While not believed to be contagious to humans or livestock, chronic wasting disease is known to spread from animal to animal among deer and elk. The disease affects the brain of the infected animal, causing them to become emaciated, display abnormal behavior, lose coordination and eventually die.  Illinois expanded its CWD surveillance effort in 2002 following the discovery of the disease in neighboring Wisconsin.

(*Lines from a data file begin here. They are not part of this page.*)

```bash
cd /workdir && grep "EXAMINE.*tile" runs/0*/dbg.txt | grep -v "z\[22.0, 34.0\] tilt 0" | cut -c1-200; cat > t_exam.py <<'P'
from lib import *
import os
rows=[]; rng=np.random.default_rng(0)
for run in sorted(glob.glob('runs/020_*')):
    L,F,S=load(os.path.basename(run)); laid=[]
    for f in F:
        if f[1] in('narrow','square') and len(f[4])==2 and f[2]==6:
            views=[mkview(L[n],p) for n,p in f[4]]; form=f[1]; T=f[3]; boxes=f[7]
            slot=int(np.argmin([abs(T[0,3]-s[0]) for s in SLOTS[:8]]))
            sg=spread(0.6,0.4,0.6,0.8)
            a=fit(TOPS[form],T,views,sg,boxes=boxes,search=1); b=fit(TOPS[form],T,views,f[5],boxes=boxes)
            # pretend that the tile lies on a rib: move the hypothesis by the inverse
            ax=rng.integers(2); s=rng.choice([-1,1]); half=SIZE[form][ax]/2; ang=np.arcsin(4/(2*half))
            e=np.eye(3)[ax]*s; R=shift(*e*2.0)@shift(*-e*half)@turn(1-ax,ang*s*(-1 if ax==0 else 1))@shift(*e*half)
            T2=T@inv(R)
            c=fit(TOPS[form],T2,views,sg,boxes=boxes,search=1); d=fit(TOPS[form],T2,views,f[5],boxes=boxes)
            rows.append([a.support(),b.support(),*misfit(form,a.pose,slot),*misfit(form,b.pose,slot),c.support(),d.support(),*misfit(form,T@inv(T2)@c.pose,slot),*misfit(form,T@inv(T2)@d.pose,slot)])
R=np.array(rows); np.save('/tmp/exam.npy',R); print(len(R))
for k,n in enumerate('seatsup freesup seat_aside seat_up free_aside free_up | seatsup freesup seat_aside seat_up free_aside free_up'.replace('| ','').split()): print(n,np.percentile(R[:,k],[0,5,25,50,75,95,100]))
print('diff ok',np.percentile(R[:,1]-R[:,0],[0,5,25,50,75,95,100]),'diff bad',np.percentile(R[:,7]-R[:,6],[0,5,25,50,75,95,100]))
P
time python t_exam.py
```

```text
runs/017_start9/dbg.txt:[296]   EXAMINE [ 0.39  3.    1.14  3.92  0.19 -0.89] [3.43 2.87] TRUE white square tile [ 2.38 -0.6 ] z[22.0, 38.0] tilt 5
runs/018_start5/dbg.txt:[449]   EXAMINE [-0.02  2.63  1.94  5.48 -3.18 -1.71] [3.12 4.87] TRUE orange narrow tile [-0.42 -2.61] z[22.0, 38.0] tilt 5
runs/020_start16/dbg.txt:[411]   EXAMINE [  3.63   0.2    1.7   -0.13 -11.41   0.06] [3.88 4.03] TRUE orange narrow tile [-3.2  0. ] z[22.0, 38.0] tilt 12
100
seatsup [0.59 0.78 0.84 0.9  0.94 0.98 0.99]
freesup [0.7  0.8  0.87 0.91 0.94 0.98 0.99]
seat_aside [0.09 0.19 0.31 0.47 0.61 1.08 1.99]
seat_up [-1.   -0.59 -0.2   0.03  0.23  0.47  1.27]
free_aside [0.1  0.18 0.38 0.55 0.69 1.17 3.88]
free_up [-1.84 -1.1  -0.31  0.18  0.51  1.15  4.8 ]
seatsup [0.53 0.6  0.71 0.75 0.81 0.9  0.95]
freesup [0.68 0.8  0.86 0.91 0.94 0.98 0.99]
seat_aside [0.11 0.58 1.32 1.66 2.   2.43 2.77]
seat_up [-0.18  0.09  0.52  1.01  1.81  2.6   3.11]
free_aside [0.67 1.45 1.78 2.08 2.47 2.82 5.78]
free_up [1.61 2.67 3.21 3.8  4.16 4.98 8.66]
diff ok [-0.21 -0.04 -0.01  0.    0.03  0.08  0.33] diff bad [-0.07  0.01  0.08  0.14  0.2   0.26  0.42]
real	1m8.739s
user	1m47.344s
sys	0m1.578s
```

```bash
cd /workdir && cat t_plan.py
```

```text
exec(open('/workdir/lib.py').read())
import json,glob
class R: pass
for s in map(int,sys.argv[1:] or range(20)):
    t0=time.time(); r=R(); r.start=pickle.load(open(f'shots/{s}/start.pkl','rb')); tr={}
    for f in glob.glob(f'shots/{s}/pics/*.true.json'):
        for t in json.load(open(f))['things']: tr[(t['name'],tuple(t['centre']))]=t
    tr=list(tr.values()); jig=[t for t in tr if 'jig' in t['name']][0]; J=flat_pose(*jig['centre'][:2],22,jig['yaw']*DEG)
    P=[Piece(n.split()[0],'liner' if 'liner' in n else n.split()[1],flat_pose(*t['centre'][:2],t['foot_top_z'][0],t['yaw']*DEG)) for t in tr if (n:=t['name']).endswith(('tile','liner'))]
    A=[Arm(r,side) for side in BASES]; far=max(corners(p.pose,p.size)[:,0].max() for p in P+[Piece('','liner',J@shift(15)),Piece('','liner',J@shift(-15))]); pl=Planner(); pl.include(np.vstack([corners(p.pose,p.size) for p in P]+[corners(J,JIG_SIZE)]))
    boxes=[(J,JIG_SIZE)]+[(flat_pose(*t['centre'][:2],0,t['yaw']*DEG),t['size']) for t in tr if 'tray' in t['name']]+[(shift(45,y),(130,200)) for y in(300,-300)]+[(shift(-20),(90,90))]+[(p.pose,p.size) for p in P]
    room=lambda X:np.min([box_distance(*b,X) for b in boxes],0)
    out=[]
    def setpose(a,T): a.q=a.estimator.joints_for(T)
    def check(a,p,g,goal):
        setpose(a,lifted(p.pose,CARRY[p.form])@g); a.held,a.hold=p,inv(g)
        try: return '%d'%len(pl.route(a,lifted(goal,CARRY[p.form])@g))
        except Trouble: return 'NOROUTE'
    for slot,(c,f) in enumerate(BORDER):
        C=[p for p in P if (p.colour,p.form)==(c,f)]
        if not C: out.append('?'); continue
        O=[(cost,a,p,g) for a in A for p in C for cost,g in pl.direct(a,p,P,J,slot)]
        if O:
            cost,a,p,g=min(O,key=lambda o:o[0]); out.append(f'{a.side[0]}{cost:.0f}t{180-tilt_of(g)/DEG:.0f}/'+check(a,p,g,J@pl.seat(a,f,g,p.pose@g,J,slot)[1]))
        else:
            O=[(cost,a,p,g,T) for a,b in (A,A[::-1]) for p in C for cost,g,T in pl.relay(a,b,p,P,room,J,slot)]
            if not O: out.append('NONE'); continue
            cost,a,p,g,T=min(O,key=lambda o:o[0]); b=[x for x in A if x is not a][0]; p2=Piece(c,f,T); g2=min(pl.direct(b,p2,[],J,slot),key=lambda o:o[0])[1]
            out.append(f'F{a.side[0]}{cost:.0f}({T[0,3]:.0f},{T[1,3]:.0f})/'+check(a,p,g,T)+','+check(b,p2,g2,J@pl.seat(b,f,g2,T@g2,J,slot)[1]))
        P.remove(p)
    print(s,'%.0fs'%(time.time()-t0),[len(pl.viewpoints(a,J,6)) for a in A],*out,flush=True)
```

For more information on Illinois deer hunting regulations changes for 2009-2010, check the IDNR web site at this link: 
http://www.dnr.state.il.us/pubaffairs/2009/September/deer.html

Hunting Safety Facts:
• Illinois law requires that anyone born on or after January 1, 1980, must successfully complete a hunter safety course before a regular Illinois hunting license is issued.
• The number one cause of hunting accidents in Illinois is falling from a tree stand.
• Last year in Illinois, there were 38 reported hunting accidents; 30 were the result of tree stand falls and five of those resulted in fatalities.  So far during 2009, there have been 13 reported hunting accidents in Illinois, of which six have involved falls from tree stands.

When using a tree stand, remember the following:
• Check ladder stands before you climb to make sure they are secure.
• Wear a Fall Arrest System/Full Body Safety Harness the moment you leave the ground until you return.
• Use a haul line to raise an unloaded firearm or bow into a stand.

When hunting with a firearm, sportsmen should remember three primary rules of firearm safety:
• Point the muzzle in a safe direction.
• Treat every firearm as if it were loaded.
• Know your target and what is beyond your target.